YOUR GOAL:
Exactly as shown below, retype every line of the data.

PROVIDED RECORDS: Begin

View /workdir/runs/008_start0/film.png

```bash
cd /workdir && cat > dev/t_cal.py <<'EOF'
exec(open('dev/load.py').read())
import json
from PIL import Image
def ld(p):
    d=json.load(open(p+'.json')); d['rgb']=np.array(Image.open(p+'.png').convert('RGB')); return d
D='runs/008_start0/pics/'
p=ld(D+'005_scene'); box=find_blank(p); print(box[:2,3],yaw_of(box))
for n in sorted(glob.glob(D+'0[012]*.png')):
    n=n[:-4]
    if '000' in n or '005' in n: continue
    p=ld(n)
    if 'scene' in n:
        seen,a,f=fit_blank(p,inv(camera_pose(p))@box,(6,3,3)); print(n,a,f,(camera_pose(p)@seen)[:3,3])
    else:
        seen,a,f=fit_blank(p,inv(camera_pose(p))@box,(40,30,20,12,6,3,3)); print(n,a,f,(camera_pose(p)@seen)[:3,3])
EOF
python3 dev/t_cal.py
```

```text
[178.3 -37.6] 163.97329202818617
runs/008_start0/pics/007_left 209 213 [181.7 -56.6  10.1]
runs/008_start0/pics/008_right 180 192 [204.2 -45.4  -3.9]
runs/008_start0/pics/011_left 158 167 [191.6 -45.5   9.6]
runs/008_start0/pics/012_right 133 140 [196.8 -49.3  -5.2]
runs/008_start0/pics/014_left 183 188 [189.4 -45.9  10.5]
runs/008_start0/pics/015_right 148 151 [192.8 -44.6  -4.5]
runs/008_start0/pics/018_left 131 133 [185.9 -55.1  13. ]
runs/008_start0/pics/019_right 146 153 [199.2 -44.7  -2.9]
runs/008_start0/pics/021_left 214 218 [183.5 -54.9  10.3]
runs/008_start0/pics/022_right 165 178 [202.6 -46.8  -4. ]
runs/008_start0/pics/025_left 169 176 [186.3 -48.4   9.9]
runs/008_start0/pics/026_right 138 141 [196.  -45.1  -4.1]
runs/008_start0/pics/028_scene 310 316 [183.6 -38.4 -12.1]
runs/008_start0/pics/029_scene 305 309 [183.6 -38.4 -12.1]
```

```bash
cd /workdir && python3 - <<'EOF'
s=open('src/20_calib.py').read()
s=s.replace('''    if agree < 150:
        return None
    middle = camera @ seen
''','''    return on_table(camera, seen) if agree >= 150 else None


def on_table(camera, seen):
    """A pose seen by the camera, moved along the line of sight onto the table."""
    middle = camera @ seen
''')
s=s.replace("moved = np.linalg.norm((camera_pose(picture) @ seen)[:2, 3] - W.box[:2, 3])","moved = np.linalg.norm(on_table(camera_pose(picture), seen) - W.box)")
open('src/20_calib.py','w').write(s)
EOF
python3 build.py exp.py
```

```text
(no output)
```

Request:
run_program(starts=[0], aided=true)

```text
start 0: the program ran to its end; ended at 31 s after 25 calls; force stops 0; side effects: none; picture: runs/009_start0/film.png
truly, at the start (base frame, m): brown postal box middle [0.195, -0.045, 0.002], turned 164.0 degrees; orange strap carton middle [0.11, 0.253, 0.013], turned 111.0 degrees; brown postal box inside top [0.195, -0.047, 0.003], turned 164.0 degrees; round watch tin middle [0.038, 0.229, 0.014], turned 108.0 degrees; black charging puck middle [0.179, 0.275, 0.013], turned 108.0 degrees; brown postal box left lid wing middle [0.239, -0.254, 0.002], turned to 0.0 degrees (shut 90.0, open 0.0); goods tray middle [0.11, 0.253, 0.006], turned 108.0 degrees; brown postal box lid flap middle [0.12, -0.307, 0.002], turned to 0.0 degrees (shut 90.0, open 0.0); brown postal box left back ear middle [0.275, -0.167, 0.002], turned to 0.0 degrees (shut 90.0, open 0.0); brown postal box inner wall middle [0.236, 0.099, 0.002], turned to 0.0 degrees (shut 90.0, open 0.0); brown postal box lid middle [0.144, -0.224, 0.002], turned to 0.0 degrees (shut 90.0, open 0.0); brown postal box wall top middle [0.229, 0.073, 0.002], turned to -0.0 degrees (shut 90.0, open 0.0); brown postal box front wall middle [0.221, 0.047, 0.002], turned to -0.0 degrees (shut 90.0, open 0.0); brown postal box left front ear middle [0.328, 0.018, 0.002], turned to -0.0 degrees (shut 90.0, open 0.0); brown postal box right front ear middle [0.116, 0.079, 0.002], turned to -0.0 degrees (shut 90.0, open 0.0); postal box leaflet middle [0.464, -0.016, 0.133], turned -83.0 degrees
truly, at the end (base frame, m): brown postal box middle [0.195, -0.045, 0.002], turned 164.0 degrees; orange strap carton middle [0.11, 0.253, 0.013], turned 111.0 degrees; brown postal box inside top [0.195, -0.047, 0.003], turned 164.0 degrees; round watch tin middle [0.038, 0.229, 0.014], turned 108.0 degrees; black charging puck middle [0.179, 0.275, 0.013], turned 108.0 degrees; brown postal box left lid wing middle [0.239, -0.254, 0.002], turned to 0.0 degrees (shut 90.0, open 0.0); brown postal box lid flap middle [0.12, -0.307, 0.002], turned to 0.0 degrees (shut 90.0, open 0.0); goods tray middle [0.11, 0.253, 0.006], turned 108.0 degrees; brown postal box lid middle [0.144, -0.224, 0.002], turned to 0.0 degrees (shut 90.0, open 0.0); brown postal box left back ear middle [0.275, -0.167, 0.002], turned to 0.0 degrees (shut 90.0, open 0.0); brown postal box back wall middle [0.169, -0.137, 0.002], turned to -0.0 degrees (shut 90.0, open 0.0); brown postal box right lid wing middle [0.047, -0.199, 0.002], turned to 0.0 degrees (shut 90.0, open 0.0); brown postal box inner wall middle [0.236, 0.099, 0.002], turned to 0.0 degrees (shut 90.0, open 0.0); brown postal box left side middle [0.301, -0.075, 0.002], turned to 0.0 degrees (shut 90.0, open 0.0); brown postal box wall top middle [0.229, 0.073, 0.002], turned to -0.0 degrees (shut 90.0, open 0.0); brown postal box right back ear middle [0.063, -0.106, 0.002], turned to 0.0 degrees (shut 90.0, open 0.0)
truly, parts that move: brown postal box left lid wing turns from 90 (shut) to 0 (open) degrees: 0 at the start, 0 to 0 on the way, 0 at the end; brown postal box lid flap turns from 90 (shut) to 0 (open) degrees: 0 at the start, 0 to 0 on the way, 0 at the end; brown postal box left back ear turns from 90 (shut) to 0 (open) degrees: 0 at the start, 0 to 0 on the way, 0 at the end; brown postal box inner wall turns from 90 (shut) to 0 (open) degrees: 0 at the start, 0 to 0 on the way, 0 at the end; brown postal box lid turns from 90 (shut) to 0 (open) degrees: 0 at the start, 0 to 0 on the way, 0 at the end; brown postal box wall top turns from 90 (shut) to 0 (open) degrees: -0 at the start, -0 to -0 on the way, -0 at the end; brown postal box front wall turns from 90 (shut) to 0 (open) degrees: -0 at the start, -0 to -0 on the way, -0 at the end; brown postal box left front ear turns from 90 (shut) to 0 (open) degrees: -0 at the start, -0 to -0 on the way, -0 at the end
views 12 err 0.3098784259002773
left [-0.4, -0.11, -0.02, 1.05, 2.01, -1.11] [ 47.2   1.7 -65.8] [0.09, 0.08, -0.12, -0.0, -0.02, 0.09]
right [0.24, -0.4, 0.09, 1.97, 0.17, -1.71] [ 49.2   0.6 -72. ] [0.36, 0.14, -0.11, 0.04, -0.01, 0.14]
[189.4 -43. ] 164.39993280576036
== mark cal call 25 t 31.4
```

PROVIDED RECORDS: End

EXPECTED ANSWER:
View /workdir/runs/008_start0/film.png

```bash
cd /workdir && cat > dev/t_cal.py <<'EOF'
exec(open('dev/load.py').read())
import json
from PIL import Image
def ld(p):
    d=json.load(open(p+'.json')); d['rgb']=np.array(Image.open(p+'.png').convert('RGB')); return d
D='runs/008_start0/pics/'
p=ld(D+'005_scene'); box=find_blank(p); print(box[:2,3],yaw_of(box))
for n in sorted(glob.glob(D+'0[012]*.png')):
    n=n[:-4]
    if '000' in n or '005' in n: continue
    p=ld(n)
    if 'scene' in n:
        seen,a,f=fit_blank(p,inv(camera_pose(p))@box,(6,3,3)); print(n,a,f,(camera_pose(p)@seen)[:3,3])
    else:
        seen,a,f=fit_blank(p,inv(camera_pose(p))@box,(40,30,20,12,6,3,3)); print(n,a,f,(camera_pose(p)@seen)[:3,3])
EOF
python3 dev/t_cal.py
```

```text
[178.3 -37.6] 163.97329202818617
runs/008_start0/pics/007_left 209 213 [181.7 -56.6  10.1]
runs/008_start0/pics/008_right 180 192 [204.2 -45.4  -3.9]
runs/008_start0/pics/011_left 158 167 [191.6 -45.5   9.6]
runs/008_start0/pics/012_right 133 140 [196.8 -49.3  -5.2]
runs/008_start0/pics/014_left 183 188 [189.4 -45.9  10.5]
runs/008_start0/pics/015_right 148 151 [192.8 -44.6  -4.5]
runs/008_start0/pics/018_left 131 133 [185.9 -55.1  13. ]
runs/008_start0/pics/019_right 146 153 [199.2 -44.7  -2.9]
runs/008_start0/pics/021_left 214 218 [183.5 -54.9  10.3]
runs/008_start0/pics/022_right 165 178 [202.6 -46.8  -4. ]
runs/008_start0/pics/025_left 169 176 [186.3 -48.4   9.9]
runs/008_start0/pics/026_right 138 141 [196.  -45.1  -4.1]
runs/008_start0/pics/028_scene 310 316 [183.6 -38.4 -12.1]
runs/008_start0/pics/029_scene 305 309 [183.6 -38.4 -12.1]
```

```bash
cd /workdir && python3 - <<'EOF'
s=open('src/20_calib.py').read()
s=s.replace('''    if agree < 150:
        return None
    middle = camera @ seen
''','''    return on_table(camera, seen) if agree >= 150 else None


def on_table(camera, seen):
    """A pose seen by the camera, moved along the line of sight onto the table."""
    middle = camera @ seen
''')
s=s.replace("moved = np.linalg.norm((camera_pose(picture) @ seen)[:2, 3] - W.box[:2, 3])","moved = np.linalg.norm(on_table(camera_pose(picture), seen) - W.box)")
open('src/20_calib.py','w').write(s)
EOF
python3 build.py exp.py
```

```text
(no output)
```

Request:
run_program(starts=[0], aided=true)

```text
start 0: the program ran to its end; ended at 31 s after 25 calls; force stops 0; side effects: none; picture: runs/009_start0/film.png
truly, at the start (base frame, m): brown postal box middle [0.195, -0.045, 0.002], turned 164.0 degrees; orange strap carton middle [0.11, 0.253, 0.013], turned 111.0 degrees; brown postal box inside top [0.195, -0.047, 0.003], turned 164.0 degrees; round watch tin middle [0.038, 0.229, 0.014], turned 108.0 degrees; black charging puck middle [0.179, 0.275, 0.013], turned 108.0 degrees; brown postal box left lid wing middle [0.239, -0.254, 0.002], turned to 0.0 degrees (shut 90.0, open 0.0); goods tray middle [0.11, 0.253, 0.006], turned 108.0 degrees; brown postal box lid flap middle [0.12, -0.307, 0.002], turned to 0.0 degrees (shut 90.0, open 0.0); brown postal box left back ear middle [0.275, -0.167, 0.002], turned to 0.0 degrees (shut 90.0, open 0.0); brown postal box inner wall middle [0.236, 0.099, 0.002], turned to 0.0 degrees (shut 90.0, open 0.0); brown postal box lid middle [0.144, -0.224, 0.002], turned to 0.0 degrees (shut 90.0, open 0.0); brown postal box wall top middle [0.229, 0.073, 0.002], turned to -0.0 degrees (shut 90.0, open 0.0); brown postal box front wall middle [0.221, 0.047, 0.002], turned to -0.0 degrees (shut 90.0, open 0.0); brown postal box left front ear middle [0.328, 0.018, 0.002], turned to -0.0 degrees (shut 90.0, open 0.0); brown postal box right front ear middle [0.116, 0.079, 0.002], turned to -0.0 degrees (shut 90.0, open 0.0); postal box leaflet middle [0.464, -0.016, 0.133], turned -83.0 degrees
truly, at the end (base frame, m): brown postal box middle [0.195, -0.045, 0.002], turned 164.0 degrees; orange strap carton middle [0.11, 0.253, 0.013], turned 111.0 degrees; brown postal box inside top [0.195, -0.047, 0.003], turned 164.0 degrees; round watch tin middle [0.038, 0.229, 0.014], turned 108.0 degrees; black charging puck middle [0.179, 0.275, 0.013], turned 108.0 degrees; brown postal box left lid wing middle [0.239, -0.254, 0.002], turned to 0.0 degrees (shut 90.0, open 0.0); brown postal box lid flap middle [0.12, -0.307, 0.002], turned to 0.0 degrees (shut 90.0, open 0.0); goods tray middle [0.11, 0.253, 0.006], turned 108.0 degrees; brown postal box lid middle [0.144, -0.224, 0.002], turned to 0.0 degrees (shut 90.0, open 0.0); brown postal box left back ear middle [0.275, -0.167, 0.002], turned to 0.0 degrees (shut 90.0, open 0.0); brown postal box back wall middle [0.169, -0.137, 0.002], turned to -0.0 degrees (shut 90.0, open 0.0); brown postal box right lid wing middle [0.047, -0.199, 0.002], turned to 0.0 degrees (shut 90.0, open 0.0); brown postal box inner wall middle [0.236, 0.099, 0.002], turned to 0.0 degrees (shut 90.0, open 0.0); brown postal box left side middle [0.301, -0.075, 0.002], turned to 0.0 degrees (shut 90.0, open 0.0); brown postal box wall top middle [0.229, 0.073, 0.002], turned to -0.0 degrees (shut 90.0, open 0.0); brown postal box right back ear middle [0.063, -0.106, 0.002], turned to 0.0 degrees (shut 90.0, open 0.0)
truly, parts that move: brown postal box left lid wing turns from 90 (shut) to 0 (open) degrees: 0 at the start, 0 to 0 on the way, 0 at the end; brown postal box lid flap turns from 90 (shut) to 0 (open) degrees: 0 at the start, 0 to 0 on the way, 0 at the end; brown postal box left back ear turns from 90 (shut) to 0 (open) degrees: 0 at the start, 0 to 0 on the way, 0 at the end; brown postal box inner wall turns from 90 (shut) to 0 (open) degrees: 0 at the start, 0 to 0 on the way, 0 at the end; brown postal box lid turns from 90 (shut) to 0 (open) degrees: 0 at the start, 0 to 0 on the way, 0 at the end; brown postal box wall top turns from 90 (shut) to 0 (open) degrees: -0 at the start, -0 to -0 on the way, -0 at the end; brown postal box front wall turns from 90 (shut) to 0 (open) degrees: -0 at the start, -0 to -0 on the way, -0 at the end; brown postal box left front ear turns from 90 (shut) to 0 (open) degrees: -0 at the start, -0 to -0 on the way, -0 at the end
views 12 err 0.3098784259002773
left [-0.4, -0.11, -0.02, 1.05, 2.01, -1.11] [ 47.2   1.7 -65.8] [0.09, 0.08, -0.12, -0.0, -0.02, 0.09]
right [0.24, -0.4, 0.09, 1.97, 0.17, -1.71] [ 49.2   0.6 -72. ] [0.36, 0.14, -0.11, 0.04, -0.01, 0.14]
[189.4 -43. ] 164.39993280576036
== mark cal call 25 t 31.4
```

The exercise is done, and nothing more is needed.